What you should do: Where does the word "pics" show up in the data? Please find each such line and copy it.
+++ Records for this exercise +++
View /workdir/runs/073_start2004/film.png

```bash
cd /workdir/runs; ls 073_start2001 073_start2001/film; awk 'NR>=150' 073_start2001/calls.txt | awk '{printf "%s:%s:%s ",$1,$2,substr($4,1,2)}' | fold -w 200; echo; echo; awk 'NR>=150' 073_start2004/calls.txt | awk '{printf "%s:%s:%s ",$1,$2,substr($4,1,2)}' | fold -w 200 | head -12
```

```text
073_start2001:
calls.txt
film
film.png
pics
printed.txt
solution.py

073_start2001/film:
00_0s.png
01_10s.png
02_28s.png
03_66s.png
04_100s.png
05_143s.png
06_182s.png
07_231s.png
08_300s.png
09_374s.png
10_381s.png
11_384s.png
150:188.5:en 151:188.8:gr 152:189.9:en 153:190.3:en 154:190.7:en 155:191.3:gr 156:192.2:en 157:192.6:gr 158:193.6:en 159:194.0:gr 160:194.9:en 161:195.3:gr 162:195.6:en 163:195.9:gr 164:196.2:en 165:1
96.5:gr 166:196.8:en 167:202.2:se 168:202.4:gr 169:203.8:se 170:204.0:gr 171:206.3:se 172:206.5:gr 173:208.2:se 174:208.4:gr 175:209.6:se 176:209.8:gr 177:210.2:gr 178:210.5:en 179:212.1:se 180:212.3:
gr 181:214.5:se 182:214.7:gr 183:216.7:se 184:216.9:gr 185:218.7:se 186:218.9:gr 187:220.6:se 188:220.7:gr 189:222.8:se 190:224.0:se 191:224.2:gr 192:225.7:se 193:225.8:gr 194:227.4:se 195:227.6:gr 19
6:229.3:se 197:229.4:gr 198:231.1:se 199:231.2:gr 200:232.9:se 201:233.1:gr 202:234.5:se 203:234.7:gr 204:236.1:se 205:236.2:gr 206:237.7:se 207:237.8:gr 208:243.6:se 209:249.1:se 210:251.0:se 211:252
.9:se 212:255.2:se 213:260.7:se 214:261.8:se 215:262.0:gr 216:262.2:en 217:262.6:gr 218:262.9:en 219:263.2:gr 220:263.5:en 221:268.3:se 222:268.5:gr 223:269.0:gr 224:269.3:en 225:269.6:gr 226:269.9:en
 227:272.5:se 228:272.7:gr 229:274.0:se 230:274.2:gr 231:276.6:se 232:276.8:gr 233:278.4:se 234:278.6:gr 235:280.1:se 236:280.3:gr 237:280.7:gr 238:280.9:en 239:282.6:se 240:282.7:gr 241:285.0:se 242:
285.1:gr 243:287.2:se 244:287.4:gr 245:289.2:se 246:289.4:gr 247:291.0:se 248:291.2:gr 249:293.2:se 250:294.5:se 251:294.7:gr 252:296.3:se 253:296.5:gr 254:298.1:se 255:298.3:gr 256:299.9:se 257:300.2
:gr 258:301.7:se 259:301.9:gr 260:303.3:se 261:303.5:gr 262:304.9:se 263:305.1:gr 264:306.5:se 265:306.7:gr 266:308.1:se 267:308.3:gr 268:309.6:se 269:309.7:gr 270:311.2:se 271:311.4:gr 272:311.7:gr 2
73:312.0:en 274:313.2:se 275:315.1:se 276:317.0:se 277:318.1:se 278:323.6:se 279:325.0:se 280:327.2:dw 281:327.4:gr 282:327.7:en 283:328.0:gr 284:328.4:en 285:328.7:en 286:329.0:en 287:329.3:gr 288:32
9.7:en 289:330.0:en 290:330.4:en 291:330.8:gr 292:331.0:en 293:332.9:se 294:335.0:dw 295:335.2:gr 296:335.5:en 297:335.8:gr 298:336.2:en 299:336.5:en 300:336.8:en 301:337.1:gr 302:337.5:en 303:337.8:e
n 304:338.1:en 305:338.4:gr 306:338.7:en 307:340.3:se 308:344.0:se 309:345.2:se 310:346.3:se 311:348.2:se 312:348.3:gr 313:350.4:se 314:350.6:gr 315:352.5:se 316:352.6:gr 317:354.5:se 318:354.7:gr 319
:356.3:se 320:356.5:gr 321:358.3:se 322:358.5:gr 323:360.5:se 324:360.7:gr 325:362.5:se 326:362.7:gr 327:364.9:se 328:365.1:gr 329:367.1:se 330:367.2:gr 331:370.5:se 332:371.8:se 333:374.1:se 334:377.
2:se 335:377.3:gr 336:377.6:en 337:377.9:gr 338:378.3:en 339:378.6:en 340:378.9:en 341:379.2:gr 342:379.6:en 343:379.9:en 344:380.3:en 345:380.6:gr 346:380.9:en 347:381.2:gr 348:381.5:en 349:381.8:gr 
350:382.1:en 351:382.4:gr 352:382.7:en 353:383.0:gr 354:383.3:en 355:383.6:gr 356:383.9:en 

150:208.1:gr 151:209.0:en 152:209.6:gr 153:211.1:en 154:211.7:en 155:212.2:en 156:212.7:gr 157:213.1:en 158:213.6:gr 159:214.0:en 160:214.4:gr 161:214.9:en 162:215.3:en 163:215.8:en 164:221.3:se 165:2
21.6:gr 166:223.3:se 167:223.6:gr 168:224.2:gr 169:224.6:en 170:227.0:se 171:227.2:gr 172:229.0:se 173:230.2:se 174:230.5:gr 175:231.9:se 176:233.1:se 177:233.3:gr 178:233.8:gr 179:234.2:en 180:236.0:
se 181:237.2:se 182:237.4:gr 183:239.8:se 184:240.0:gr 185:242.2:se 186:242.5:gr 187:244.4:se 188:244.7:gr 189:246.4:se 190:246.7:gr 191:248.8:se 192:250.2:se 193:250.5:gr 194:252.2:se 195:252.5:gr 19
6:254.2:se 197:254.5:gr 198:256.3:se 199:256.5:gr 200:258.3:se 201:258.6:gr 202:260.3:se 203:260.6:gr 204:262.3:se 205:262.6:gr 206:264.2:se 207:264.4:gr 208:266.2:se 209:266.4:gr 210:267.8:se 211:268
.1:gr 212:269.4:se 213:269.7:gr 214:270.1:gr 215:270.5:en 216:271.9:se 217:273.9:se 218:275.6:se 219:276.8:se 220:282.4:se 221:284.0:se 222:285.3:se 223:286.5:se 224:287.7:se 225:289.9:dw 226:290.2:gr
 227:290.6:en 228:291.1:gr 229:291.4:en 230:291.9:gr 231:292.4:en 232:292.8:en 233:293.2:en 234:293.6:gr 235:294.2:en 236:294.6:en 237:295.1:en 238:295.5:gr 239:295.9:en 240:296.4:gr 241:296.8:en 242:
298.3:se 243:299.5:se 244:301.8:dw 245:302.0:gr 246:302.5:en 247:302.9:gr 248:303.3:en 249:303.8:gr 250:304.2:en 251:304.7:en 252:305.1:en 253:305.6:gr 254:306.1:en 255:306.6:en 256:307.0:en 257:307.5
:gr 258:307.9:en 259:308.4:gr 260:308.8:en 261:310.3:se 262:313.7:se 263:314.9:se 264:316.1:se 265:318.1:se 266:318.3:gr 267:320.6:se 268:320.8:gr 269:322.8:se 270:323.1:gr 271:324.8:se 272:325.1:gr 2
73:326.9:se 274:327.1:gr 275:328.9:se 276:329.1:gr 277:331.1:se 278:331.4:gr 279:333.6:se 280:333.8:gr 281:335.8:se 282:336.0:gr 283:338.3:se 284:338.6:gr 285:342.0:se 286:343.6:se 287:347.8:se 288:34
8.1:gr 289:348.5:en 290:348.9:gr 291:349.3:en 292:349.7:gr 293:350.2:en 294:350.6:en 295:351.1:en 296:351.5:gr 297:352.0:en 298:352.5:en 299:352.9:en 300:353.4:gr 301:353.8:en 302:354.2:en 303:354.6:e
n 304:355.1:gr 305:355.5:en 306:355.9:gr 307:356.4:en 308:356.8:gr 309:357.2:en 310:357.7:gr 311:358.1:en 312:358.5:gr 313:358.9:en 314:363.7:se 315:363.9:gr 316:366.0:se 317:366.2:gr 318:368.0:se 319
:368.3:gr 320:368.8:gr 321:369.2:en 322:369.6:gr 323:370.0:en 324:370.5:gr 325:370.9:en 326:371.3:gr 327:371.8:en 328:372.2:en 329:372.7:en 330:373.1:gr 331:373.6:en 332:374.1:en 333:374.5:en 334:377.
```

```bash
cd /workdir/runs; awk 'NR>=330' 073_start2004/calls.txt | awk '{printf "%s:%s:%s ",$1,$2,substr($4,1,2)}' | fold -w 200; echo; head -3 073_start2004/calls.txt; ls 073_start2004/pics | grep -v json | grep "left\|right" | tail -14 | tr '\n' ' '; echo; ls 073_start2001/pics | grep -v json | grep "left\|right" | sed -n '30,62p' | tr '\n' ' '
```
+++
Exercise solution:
pics
cd /workdir/runs; awk 'NR>=330' 073_start2004/calls.txt | awk '{printf "%s:%s:%s ",$1,$2,substr($4,1,2)}' | fold -w 200; echo; head -3 073_start2004/calls.txt; ls 073_start2004/pics | grep -v json | grep "left\|right" | tail -14 | tr '\n' ' '; echo; ls 073_start2001/pics | grep -v json | grep "left\|right" | sed -n '30,62p' | tr '\n' ' '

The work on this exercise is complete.